Campollo Octavio, Sprengers Dirk, Dam Gitte, Vilstrup Hendrik, McIntyre Neil
Octavio Campollo, Center of Studies on Alcohol and Addictions, Antigüo Hospital Civil de Guadalajara, Universidad de Guadalajara, Guadalajara, Jal CP 44280, Mexico.
World J Hepatol. 2017 May 18;9(14):667-676. doi: 10.4254/wjh.v9.i14.667.
To investigate the plasma amino acid response and tolerance to normal or high protein meals in patients with cirrhosis.
The plasma amino acid response to a 20 g mixed protein meal was compared in 8 biopsy-proven compensated cirrhotic patients and 6 healthy subjects. In addition the response to a high protein meal (1 g/kg body weight) was studied in 6 decompensated biopsy-proven cirrhotics in order to evaluate their protein tolerance and the likelihood of developing hepatic encephalopathy (HE) following a porto-caval shunt procedure. To test for covert HE, the "number connection test" (NCT) was done on all patients, and an electroencephalogram was recorded in patients considered to be at Child-Pugh C stage.
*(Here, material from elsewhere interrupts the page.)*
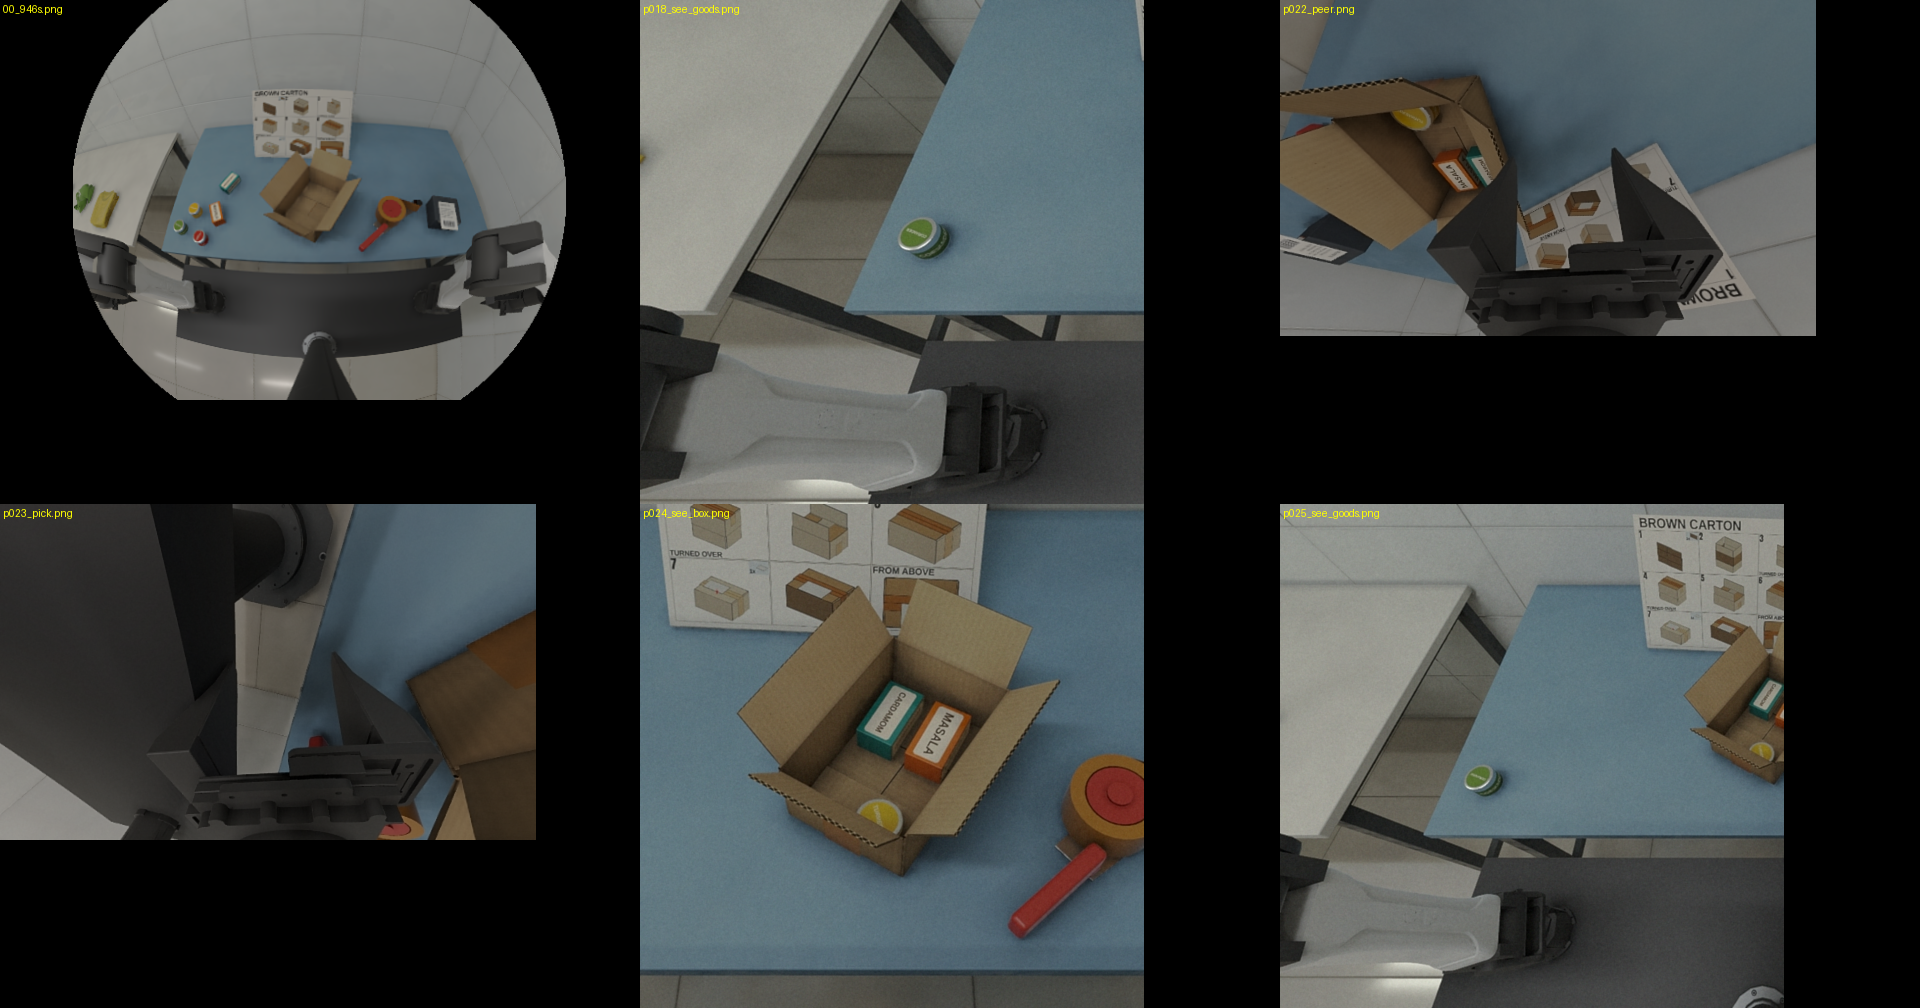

The changes in plasma amino acids after a 20 g protein meal were similar in healthy subjects and in cirrhotics except for a significantly greater increase ( < 0.05) in isoleucine, leucine and tyrosine concentrations in the cirrhotics. The baseline branched chain amino acids/aromatic amino acids (BCAA/AAA) ratio was higher in the healthy persons and remained stable-but it decreased significantly after the meal in the cirrhotic group. After the high protein meal there was a marked increase in the levels of most amino acids, but only small changes occurred in the levels of taurine, citrulline, cysteine and histidine.The BCAA/AAA ratio was significantly higher 180 and 240 min after the meal. Slightly elevated basal plasma ammonia levels showed no particular pattern. Overt HE was not observed in any patients.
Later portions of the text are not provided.